Lubelski Lipiec ’80 - wysoka cena wolności
32. rocznicę strajków w 1980 r. nazwanych później Lubelskim Lipcem ’80 uczczono w niedzielę w Lublinie. Przed sierpniowymi protestami na Wybrzeżu na Lubelszczyźnie zastrajkowało ponad 150 zakładów pracy.
W kościele pw. Matki Bożej Królowej Polski, w robotniczej dzielnicy Lublina Tatary, odprawiona została msza św. w intencji Ojczyzny i odsłonięto tablicę poświęconą działaczom Solidarności represjonowanym w latach 1980-1989.
Kwiaty złożono w miejscach upamiętnienia protestów: pod Pomnikiem Wdzięczności ustawionym w pobliżu nieistniejących już zakładów naprawy samochodów oraz pod tablicą pamiątkową umieszczoną przy bramie dawnej Fabryki Samochodów Ciężarowych.
W uroczystościach uczestniczyli działacze Solidarności, parlamentarzyści, przedstawiciele władz wojewódzkich i miejskich, poczty sztandarowe organizacji społecznych.
- Polsce wolność nigdy sama nie przychodziła, zawsze trzeba było płacić za nią cenę wysoką, najczęściej życia, ale był taki etap, kiedy nie trzeba było płacić krwią.
Należy o tym pamiętać i przekazywać wiedzę o tym kolejnym pokoleniom - powiedział Król.
Jako pierwsza na Lubelszczyźnie, 8 lipca 1980 r., zastrajkowała załoga zakładów w PZL Świdnik.

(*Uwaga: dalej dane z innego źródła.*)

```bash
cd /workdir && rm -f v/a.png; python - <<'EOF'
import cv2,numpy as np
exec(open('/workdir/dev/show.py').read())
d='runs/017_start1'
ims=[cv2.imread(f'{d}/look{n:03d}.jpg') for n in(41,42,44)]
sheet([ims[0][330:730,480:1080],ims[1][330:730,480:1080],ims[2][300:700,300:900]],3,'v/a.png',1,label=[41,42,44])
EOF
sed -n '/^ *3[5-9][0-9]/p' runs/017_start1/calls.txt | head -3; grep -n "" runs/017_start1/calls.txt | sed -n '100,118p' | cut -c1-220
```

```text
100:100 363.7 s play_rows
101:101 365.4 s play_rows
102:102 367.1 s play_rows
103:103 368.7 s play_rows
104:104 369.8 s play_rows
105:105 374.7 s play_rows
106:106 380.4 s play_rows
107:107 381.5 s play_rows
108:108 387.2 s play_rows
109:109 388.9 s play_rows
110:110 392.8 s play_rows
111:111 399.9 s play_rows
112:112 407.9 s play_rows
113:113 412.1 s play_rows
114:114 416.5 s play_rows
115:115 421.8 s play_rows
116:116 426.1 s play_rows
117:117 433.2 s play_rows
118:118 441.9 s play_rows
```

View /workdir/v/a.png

Bezpośrednim impulsem do przerwania pracy była podwyżka cen w zakładowej stołówce, dlatego później mówiono, że "zaczęło się od kotleta". Protestujący robotnicy wybrali swoich przedstawicieli i rozpoczęli rozmowy z władzami.

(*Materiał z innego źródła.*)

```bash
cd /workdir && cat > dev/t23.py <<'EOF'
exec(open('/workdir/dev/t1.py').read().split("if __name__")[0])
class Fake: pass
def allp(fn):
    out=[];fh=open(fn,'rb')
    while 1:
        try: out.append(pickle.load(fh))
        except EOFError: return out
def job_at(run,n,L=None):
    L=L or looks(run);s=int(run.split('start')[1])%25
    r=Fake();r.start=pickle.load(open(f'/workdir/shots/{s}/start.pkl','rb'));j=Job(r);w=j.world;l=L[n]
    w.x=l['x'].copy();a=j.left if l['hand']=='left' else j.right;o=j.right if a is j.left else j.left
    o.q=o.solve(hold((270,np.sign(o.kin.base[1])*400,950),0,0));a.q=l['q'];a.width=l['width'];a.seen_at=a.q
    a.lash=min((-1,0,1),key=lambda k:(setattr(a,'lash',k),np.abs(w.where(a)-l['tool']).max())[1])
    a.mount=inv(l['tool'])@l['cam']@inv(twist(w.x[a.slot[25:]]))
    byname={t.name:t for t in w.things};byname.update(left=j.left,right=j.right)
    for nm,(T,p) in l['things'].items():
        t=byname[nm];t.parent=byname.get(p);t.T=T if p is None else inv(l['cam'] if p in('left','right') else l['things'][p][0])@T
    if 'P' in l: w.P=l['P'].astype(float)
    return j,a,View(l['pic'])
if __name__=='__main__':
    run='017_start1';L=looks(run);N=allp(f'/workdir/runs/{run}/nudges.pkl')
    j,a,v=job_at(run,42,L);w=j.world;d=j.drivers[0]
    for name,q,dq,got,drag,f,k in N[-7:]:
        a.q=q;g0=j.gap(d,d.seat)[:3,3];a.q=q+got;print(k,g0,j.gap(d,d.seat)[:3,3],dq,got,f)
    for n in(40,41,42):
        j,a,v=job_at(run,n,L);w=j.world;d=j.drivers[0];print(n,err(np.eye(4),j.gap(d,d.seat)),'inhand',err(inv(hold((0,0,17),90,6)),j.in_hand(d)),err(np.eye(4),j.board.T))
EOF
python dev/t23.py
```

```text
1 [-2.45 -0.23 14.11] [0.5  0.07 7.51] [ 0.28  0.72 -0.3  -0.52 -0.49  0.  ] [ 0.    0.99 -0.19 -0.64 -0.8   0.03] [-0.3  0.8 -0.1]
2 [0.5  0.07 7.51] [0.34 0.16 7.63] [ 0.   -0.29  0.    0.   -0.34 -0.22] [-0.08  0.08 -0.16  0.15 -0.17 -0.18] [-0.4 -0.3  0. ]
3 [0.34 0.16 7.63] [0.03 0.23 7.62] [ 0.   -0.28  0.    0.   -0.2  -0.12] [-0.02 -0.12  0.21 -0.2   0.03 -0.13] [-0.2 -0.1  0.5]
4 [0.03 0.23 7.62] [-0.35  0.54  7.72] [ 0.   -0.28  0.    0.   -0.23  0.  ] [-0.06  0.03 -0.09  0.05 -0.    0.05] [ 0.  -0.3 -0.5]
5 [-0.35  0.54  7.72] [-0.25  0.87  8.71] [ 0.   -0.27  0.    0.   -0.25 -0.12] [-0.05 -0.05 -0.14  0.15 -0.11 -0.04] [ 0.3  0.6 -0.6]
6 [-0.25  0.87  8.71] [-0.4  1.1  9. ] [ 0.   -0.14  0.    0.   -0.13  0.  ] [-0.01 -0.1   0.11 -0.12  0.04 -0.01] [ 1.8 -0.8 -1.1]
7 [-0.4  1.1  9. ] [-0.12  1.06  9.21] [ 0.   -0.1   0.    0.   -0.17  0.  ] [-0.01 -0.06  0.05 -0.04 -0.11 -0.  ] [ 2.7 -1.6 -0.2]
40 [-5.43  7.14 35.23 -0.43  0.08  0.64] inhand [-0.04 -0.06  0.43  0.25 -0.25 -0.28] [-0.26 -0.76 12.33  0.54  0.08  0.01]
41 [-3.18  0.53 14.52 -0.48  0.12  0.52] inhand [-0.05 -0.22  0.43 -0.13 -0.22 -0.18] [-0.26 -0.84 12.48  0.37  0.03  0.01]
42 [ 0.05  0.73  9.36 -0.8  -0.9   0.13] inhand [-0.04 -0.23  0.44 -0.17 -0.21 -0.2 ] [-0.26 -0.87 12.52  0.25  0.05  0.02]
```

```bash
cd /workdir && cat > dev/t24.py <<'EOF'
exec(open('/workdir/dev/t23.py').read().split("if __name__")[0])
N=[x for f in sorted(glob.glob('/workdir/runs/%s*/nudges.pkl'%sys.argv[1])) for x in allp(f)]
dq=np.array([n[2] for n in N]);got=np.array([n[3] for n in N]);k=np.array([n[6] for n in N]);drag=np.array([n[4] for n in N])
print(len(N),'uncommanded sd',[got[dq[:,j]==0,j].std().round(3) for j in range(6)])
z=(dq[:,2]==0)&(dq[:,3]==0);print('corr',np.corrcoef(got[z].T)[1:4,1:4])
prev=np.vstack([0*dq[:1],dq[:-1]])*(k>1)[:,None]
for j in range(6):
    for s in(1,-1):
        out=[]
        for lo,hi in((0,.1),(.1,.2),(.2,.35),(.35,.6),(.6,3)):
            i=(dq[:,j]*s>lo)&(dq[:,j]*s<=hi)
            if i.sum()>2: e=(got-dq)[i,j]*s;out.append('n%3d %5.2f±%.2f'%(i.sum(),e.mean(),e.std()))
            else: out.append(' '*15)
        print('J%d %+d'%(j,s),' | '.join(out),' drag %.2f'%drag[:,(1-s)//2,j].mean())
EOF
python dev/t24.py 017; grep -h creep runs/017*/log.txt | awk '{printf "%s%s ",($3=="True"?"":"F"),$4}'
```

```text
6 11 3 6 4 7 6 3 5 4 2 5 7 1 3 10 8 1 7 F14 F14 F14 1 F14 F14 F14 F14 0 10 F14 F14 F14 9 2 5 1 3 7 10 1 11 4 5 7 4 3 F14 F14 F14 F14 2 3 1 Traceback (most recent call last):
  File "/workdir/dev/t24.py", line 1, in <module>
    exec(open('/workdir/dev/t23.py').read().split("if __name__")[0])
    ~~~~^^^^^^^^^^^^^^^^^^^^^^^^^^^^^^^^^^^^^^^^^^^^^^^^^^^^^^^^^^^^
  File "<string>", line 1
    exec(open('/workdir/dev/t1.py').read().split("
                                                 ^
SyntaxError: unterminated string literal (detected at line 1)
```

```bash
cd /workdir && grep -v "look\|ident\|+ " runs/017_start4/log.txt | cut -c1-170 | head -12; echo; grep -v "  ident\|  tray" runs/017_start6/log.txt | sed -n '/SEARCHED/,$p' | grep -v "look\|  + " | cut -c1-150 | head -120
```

Protest w Świdniku rozpoczął falę strajków w całym regionie. 19 lipca strajkowało w Lublinie 50 zakładów. Stanął węzeł kolejowy i komunikacja miejska. Dołączały przedsiębiorstwa m.in. w Kraśniku, Chełmie, Lubartowie, Puławach, Poniatowej, Zamościu. W sumie zastrajkowało ponad 150 zakładów i około 50 tys. pracowników.
Robotnicy nie wyszli na ulice, zakładali komitety strajkowe, pertraktowali z władzami.
W Lokomotywowni PKP żądali nowych wyborów do władz związków zawodowych i niezależnych rad pracowniczych, a w Fabryce Samochodów Ciężarowych - wolnej prasy.
Strajki na Lubelszczyźnie, nazwane potem Lubelskim Lipcem '80, trwały ponad dwa tygodnie. Wkrótce po ich wygaśnięciu rozpoczęły się protesty na Wybrzeżu, które doprowadziły do podpisania porozumień o utworzeniu niezależnych związków zawodowych.